Brian Ellis, artistic and program director for The Battalion, noticed something about the Utah corps’ performers throughout the summer of 2023. 

They were quite good, he said, at embodying a character within their performance, and connecting with audiences.

“They were very willing to step up and really make some heavy connections with the audience,” Ellis said. “All these drum corps kids are, but they were really willing to put a lot of emotion into what they were doing.”

With this in mind, The Battalion’s designers wanted to give corps members as immersive a production as possible in 2024.

“If there's anything I took away from last year’s performers, it was that they were emotional people,” Ellis said. “And they like to express themselves. I think it was at that point that the design team started talking about what we could do to captivate that.”

In the eyes of Ellis and the Utah corps’ design team, The Battalion’s 2024 program “Dead Reckoning: The Folly of the Spanish Armada” perfectly fits the bill. Telling the story of the famed Spanish fleet’s rise and fall during the 16th century, the corps’ production will offer members the opportunity to personify powerful and intense emotions.

“In the big picture, the show is about the Spanish Armada fleet, and the journey it took from Spain to England,” Ellis said. “This is going to provide them a vehicle to be highly emotional on the field, and really make connections with the audience.”

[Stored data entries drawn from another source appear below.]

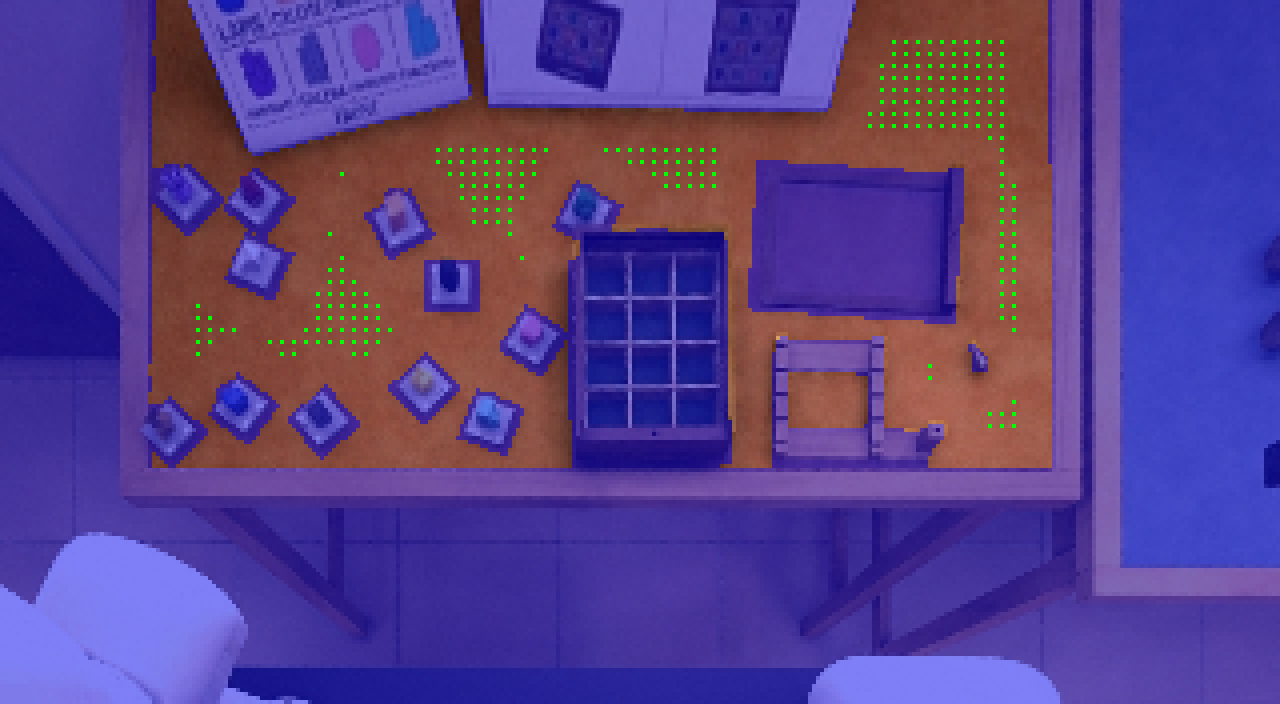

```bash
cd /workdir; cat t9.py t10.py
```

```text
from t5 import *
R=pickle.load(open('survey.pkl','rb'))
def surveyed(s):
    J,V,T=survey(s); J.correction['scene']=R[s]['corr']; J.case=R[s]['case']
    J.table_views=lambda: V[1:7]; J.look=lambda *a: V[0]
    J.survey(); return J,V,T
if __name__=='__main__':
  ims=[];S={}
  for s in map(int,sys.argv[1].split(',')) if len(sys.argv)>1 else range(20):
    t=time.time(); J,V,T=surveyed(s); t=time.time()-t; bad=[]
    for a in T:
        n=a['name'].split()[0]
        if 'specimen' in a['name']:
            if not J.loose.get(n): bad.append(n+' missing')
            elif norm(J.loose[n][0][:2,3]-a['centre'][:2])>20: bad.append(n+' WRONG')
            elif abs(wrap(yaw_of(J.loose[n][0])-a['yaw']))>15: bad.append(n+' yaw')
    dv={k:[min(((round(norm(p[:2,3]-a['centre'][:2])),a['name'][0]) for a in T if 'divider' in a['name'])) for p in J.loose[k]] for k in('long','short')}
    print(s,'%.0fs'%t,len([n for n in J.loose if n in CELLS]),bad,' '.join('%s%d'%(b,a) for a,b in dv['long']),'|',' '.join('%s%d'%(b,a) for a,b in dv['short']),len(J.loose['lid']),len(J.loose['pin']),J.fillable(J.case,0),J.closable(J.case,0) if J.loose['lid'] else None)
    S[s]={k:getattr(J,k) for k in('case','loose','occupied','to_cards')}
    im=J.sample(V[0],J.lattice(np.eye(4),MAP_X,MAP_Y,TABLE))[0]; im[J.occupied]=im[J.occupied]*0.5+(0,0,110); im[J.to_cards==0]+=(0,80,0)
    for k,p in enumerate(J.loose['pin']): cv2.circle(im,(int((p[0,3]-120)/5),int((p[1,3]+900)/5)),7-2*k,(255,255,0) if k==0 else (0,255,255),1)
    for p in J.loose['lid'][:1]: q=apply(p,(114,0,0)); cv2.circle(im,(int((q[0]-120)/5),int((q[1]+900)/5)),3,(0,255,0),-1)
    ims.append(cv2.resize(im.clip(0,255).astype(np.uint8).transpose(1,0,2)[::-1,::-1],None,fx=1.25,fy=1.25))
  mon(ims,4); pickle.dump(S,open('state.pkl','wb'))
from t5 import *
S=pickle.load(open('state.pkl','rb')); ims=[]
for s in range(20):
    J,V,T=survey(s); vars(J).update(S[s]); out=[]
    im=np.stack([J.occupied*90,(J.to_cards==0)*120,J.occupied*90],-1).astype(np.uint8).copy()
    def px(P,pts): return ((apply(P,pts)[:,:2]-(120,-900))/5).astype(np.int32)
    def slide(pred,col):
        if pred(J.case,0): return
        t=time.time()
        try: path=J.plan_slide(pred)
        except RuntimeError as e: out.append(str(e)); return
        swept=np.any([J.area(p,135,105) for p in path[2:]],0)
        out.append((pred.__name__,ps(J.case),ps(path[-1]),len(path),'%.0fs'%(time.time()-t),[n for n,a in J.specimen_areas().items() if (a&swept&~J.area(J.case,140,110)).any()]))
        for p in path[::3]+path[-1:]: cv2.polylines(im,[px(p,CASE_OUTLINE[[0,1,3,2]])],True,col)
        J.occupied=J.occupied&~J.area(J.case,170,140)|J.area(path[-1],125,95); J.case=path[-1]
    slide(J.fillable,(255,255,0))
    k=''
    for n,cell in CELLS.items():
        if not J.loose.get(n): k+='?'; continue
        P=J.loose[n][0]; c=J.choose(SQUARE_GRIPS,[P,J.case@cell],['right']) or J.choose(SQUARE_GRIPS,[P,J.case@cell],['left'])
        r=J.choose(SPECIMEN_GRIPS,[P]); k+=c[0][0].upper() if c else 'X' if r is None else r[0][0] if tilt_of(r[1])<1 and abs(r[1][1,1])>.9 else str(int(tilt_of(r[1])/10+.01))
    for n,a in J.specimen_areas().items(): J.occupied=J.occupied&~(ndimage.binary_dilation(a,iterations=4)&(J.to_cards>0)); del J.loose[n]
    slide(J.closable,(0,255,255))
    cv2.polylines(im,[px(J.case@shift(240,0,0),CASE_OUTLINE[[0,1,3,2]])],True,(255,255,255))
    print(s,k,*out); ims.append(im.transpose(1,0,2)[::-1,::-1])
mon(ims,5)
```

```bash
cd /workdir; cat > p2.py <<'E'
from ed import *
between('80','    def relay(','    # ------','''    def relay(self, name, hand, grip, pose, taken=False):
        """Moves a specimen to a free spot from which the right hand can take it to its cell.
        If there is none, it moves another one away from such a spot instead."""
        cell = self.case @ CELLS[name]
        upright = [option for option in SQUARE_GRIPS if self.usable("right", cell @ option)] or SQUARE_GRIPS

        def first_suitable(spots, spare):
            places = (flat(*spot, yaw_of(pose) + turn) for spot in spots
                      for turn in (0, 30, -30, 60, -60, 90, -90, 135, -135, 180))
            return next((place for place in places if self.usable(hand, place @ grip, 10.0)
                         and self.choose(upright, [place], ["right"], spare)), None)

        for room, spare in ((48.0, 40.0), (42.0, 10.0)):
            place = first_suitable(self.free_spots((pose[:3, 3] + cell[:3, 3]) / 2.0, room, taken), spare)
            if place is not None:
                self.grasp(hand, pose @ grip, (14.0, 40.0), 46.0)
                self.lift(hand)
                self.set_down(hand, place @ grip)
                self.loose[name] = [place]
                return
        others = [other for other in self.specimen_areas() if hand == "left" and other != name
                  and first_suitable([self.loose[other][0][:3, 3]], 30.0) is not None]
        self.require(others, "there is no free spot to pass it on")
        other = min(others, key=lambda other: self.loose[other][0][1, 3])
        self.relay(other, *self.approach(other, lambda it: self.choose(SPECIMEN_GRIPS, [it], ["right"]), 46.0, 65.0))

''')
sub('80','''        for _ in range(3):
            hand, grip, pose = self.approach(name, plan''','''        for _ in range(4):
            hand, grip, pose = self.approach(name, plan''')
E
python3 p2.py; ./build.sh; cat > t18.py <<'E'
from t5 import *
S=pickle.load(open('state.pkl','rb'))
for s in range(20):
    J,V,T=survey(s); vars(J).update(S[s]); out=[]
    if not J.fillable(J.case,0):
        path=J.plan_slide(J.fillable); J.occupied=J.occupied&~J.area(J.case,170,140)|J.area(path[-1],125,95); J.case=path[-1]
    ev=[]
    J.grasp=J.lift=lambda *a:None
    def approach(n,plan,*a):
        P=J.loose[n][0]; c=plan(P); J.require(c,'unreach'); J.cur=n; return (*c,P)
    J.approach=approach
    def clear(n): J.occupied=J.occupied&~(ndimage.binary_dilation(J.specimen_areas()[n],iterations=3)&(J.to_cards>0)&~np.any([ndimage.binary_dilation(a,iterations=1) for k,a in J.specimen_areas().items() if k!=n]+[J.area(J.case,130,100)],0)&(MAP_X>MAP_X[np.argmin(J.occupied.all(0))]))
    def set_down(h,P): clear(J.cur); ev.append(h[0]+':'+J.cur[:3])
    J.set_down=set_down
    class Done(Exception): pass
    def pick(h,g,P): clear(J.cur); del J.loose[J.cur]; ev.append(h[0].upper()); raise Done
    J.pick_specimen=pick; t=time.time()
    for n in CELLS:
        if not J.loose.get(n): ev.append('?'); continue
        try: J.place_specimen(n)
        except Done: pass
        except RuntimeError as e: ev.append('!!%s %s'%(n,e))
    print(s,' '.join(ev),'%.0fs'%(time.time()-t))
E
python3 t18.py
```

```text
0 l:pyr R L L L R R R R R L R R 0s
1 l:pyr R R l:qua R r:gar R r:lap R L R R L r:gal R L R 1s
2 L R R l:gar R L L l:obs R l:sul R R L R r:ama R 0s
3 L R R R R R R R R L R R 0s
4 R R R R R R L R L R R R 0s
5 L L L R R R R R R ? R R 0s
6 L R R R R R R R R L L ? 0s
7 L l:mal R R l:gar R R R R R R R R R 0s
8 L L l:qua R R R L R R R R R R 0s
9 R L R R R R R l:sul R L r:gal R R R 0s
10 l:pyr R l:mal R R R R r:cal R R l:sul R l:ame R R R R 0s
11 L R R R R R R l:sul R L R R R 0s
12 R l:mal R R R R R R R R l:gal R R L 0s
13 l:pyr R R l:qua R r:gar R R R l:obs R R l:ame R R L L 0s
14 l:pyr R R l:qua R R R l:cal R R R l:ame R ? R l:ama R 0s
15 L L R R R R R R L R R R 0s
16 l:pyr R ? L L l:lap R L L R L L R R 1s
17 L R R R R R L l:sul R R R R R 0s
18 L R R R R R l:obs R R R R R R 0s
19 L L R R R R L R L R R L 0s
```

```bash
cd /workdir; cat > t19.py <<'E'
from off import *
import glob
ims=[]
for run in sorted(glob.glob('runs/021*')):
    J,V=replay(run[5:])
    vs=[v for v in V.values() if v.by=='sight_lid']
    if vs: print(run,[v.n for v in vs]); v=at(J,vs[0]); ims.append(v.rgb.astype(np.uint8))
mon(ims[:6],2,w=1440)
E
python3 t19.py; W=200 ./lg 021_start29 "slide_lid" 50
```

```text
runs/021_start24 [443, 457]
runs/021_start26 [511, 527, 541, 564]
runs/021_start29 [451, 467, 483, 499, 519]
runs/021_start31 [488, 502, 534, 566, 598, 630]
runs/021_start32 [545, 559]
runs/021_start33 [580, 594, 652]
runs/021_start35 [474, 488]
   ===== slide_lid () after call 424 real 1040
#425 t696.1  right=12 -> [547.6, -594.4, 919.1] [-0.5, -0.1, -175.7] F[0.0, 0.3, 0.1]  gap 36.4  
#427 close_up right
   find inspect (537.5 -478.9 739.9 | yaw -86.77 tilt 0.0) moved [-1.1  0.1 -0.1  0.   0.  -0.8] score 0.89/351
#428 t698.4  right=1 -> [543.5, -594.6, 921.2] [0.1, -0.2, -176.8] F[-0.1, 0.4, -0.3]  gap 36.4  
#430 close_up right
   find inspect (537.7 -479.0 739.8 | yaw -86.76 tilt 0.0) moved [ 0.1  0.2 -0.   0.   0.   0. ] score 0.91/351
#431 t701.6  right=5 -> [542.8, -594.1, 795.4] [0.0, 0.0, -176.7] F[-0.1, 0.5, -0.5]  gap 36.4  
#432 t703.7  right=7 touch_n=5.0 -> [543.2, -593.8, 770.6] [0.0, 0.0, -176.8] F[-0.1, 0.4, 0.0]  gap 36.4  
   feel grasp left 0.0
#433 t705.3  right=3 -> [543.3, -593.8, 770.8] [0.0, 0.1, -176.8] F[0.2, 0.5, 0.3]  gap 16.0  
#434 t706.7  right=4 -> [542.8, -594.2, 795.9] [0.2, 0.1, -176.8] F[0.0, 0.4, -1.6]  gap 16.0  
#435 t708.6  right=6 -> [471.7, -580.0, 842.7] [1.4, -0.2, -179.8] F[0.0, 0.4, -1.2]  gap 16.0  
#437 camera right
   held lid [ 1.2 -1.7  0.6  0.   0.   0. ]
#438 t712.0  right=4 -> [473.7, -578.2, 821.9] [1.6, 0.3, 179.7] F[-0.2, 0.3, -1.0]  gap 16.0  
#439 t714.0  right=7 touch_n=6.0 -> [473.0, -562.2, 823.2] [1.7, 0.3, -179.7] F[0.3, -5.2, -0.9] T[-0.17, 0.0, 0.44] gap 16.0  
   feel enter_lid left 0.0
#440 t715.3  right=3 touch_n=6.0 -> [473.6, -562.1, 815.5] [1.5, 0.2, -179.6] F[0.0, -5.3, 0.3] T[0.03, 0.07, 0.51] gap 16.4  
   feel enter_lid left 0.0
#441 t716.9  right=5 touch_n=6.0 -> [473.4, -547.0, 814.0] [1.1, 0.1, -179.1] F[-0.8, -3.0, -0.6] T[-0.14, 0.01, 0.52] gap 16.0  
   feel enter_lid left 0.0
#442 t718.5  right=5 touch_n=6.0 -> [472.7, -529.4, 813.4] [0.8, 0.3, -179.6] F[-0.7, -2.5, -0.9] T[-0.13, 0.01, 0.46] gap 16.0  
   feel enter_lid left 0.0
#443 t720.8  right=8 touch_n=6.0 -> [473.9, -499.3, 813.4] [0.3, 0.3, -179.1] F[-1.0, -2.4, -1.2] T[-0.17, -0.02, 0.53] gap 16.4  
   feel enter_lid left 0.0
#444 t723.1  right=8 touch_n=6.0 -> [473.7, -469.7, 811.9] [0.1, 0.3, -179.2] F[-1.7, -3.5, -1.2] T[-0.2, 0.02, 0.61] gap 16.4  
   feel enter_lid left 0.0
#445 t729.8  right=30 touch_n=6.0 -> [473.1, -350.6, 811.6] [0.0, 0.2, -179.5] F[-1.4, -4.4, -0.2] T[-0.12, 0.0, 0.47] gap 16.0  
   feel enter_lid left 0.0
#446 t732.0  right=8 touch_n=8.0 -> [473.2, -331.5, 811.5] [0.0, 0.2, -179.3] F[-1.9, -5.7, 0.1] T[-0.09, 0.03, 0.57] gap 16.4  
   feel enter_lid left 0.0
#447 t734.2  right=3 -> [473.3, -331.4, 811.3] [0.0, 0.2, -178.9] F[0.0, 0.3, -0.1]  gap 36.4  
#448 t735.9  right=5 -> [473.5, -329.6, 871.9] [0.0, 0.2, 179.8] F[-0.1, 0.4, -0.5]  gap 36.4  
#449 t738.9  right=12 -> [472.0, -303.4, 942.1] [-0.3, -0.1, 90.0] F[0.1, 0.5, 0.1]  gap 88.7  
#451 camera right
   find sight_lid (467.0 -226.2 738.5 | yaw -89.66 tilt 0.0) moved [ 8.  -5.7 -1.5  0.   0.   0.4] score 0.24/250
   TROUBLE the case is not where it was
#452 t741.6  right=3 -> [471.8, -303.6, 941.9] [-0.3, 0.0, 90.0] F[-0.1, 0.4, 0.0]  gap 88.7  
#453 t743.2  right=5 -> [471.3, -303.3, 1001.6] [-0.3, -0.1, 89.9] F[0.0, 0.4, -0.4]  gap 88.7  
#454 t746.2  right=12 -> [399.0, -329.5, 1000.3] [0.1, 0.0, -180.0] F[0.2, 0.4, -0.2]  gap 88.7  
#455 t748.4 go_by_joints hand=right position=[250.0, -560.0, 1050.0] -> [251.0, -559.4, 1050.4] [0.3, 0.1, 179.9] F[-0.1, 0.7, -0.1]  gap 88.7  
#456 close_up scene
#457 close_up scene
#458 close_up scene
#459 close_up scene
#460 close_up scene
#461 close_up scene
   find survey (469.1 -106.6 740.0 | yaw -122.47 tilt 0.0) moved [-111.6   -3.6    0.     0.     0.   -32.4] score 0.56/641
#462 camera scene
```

Ellis was clear, though. The Battalion, in 2024, will tell the whole story of the Spanish Armada, both in its immense power and in its ultimate failures. The mighty Armada, which was sent to vanquish England in 1588, suffered decisive defeat in adverse weather conditions, and in doing so, ceded naval power to its English rivals. 

“This story has gone on for ages, different cultures that run in with a military might and think they're going to be successful,” he said. “And as it turns out, they're maybe not always so successful. The show is called ‘The Folly of the Spanish Armada,’ because the Spanish Armada did not win that battle.”

Visually-speaking, The Battalion will do everything it can to evoke the imagery of the Spanish Armada. Ellis described a corps uniform emulative of a naval officer, while also using prop pieces like ship masts and ropes to set the scenery.

“The whole idea there is that we're trying to make the performers feel really strong and fierce in the way we costume them,” Ellis said. “We want them to step out on the field and feel that strength in that uniform.”

And in terms of the corps’ musical package, Ellis described the repertoire as having a “war-like sound.” 

The Battalion plans to develop a high-energy production with music recognizable to longtime drum corps fans, including a pair of Chick Corea charts — ”My Spanish Heart” and “Spanish Fantasy.” 

Drum corps staples like Bill Holman’s “Malaga” and Ernesto Lecuona’s “Malagueña” will also play a notable role in the corps’ soundtrack. 

“We’re doing the iconics,” he said. “We've done about half of the show so far with the kids, and what they’ve played so far, the kids are just loving every second of it. It’s just high energy, high impact, requires a lot of the kids, and they're having a good time with it.”

As the 2024 season nears, excitement around the Utah corps is building.

For one, 2024 marks The Battalion’s 10th anniversary. The corps will also embark on its most extensive tour yet. 

As of the late 2010s, The Battalion’s tour schedules generally consisted of a single-digit number of shows, spread throughout the Western United States. 2022 and 2023 saw the corps expand its legs to the DCI World Championships, while still keeping its total number of performances right around 10 or fewer. 

This summer, though, the Utah corps will kick off its summer tour July 10 in Ogden, Utah, and essentially go non-stop for a full month, through the DCI World Championships in Indiana this August. In total, The Battalion will log 14 tour stops in about 30 days. 

“We're starting to see more and more every year that the locations of our students get more and more diverse and more spread out,” corps director Tyler Hess said. “So, I'm excited to be able to take this corps into states we've never been to before and show other communities what The Battalion has to offer.”

And while the subject of the corps’ 2024 production may not have been well-equipped for its lofty endeavors, The Battalion is readily prepared to set sail on the exciting journey ahead.

“This organization is really smart about taking steps forward every year,” Ellis said. “And I think this year’s schedule is definitely the next step.”